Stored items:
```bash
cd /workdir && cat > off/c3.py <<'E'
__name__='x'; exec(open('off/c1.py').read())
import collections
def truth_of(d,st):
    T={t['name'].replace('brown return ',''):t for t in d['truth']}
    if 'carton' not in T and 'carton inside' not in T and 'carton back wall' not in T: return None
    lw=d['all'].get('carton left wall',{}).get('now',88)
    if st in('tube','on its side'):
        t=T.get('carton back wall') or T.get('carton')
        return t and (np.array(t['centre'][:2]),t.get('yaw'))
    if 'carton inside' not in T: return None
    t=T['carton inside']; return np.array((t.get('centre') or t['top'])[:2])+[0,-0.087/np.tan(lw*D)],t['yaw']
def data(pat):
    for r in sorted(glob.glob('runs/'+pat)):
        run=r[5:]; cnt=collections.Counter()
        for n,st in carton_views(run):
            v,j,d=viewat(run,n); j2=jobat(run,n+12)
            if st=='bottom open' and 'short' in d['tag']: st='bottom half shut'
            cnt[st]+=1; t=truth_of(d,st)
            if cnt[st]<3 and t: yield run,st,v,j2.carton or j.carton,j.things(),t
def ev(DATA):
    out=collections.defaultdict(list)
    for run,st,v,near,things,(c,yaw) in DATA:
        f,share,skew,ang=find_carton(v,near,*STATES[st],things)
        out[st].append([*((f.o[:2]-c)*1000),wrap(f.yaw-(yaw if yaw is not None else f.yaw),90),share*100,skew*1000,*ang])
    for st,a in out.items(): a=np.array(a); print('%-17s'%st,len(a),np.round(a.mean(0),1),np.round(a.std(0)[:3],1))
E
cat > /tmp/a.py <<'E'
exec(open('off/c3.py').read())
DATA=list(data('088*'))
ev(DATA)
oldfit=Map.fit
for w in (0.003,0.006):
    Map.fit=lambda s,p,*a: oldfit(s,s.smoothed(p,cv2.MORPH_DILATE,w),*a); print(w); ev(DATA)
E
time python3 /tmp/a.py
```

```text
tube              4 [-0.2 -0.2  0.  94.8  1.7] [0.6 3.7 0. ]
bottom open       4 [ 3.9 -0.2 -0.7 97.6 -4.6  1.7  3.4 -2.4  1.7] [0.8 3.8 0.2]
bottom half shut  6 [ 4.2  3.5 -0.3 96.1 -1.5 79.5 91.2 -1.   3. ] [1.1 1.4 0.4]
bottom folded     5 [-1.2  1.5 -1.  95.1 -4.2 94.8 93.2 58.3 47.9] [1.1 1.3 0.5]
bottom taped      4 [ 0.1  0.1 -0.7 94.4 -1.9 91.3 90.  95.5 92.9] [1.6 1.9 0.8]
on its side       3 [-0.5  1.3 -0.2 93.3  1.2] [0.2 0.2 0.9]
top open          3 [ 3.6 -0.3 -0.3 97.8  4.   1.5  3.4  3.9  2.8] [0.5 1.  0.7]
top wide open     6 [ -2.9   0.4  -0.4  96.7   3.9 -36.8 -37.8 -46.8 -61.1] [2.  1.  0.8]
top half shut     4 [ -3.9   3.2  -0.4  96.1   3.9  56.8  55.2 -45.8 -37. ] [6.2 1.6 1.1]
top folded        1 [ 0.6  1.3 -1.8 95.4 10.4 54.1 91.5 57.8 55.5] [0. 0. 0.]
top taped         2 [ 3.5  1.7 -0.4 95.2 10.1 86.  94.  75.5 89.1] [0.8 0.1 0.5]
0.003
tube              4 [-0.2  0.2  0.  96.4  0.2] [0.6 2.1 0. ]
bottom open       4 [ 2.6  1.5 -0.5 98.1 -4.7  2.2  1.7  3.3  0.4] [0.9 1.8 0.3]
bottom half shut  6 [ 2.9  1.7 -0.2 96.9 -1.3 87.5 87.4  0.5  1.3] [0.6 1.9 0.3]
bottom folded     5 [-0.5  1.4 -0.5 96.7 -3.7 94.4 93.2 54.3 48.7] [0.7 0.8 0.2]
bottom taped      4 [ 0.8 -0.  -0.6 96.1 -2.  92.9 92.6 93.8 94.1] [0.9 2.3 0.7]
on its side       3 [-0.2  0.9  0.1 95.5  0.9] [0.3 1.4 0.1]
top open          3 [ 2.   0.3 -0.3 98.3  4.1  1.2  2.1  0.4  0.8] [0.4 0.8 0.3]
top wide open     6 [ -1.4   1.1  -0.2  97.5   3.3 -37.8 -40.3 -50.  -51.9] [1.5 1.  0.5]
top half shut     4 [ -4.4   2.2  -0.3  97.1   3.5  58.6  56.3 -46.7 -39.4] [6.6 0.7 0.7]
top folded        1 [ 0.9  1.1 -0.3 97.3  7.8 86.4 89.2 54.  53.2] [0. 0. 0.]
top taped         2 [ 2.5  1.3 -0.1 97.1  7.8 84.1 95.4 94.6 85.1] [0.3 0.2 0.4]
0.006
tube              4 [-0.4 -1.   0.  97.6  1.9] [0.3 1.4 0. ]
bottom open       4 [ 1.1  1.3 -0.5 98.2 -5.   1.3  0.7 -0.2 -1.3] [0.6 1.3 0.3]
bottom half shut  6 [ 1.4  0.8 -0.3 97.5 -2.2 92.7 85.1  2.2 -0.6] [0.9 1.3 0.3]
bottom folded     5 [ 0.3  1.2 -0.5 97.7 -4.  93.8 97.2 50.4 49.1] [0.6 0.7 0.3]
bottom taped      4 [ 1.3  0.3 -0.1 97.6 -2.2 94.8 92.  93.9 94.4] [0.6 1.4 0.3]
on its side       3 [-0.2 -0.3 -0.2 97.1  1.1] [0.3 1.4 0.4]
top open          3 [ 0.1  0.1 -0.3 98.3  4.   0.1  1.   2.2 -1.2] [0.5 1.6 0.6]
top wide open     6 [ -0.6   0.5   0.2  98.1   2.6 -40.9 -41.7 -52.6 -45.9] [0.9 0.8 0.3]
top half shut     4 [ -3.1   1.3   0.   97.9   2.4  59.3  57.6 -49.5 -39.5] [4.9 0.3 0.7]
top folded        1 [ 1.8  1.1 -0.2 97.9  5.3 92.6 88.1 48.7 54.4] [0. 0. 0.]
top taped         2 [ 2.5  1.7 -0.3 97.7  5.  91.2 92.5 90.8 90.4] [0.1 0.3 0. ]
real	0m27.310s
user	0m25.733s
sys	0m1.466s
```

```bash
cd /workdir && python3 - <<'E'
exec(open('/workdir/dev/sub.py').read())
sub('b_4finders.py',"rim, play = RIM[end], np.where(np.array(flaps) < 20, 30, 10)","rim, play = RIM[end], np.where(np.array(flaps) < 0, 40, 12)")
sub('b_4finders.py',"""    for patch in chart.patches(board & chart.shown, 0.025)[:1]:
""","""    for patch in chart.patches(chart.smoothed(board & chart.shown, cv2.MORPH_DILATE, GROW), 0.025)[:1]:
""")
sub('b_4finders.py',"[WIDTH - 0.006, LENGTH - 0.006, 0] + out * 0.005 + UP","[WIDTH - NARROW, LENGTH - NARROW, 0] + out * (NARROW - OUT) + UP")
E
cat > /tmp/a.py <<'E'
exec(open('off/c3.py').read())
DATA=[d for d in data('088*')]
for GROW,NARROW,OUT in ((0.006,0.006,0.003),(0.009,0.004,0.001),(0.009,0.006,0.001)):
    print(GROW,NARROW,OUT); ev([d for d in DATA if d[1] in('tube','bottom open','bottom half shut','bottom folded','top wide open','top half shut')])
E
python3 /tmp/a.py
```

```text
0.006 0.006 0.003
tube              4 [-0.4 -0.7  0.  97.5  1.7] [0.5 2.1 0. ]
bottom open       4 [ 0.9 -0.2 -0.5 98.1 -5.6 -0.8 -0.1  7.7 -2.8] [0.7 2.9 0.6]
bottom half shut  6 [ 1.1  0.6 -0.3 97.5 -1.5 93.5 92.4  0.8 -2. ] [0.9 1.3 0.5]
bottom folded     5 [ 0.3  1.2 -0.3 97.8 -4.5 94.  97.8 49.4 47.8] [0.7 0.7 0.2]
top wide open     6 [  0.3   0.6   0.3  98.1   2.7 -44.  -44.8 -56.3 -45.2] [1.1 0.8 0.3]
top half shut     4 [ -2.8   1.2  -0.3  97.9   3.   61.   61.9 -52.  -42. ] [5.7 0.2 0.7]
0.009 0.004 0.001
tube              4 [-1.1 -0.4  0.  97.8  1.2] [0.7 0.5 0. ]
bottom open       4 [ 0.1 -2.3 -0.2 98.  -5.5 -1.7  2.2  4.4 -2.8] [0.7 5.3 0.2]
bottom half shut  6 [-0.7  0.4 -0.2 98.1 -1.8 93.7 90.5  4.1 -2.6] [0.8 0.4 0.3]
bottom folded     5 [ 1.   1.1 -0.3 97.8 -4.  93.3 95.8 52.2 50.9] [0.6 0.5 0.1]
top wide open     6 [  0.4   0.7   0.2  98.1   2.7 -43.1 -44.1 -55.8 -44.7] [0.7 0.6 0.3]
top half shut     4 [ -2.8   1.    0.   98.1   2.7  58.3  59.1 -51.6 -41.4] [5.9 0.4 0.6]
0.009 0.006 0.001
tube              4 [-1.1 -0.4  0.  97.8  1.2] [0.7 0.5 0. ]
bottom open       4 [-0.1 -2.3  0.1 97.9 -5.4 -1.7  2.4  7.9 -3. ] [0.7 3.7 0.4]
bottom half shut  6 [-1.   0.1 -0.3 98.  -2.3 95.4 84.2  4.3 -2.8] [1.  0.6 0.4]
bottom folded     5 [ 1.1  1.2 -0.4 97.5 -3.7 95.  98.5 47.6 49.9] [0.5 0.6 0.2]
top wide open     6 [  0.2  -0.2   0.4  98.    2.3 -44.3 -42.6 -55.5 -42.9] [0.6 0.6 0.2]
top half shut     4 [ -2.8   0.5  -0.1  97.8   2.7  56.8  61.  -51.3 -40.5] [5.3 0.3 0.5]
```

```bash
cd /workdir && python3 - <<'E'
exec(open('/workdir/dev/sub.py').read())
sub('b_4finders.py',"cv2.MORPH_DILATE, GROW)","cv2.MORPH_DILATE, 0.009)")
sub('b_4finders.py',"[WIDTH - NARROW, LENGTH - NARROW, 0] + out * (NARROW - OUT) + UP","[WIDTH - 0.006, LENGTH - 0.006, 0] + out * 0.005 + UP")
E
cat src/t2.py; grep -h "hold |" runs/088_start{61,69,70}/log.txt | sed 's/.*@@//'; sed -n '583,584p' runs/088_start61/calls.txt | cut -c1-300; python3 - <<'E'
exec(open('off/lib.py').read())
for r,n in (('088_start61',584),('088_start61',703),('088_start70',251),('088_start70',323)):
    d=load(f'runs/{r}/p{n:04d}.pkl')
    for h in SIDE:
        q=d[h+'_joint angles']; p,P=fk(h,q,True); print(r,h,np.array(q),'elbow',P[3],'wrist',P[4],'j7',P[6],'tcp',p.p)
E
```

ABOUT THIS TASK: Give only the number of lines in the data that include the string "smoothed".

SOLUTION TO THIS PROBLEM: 2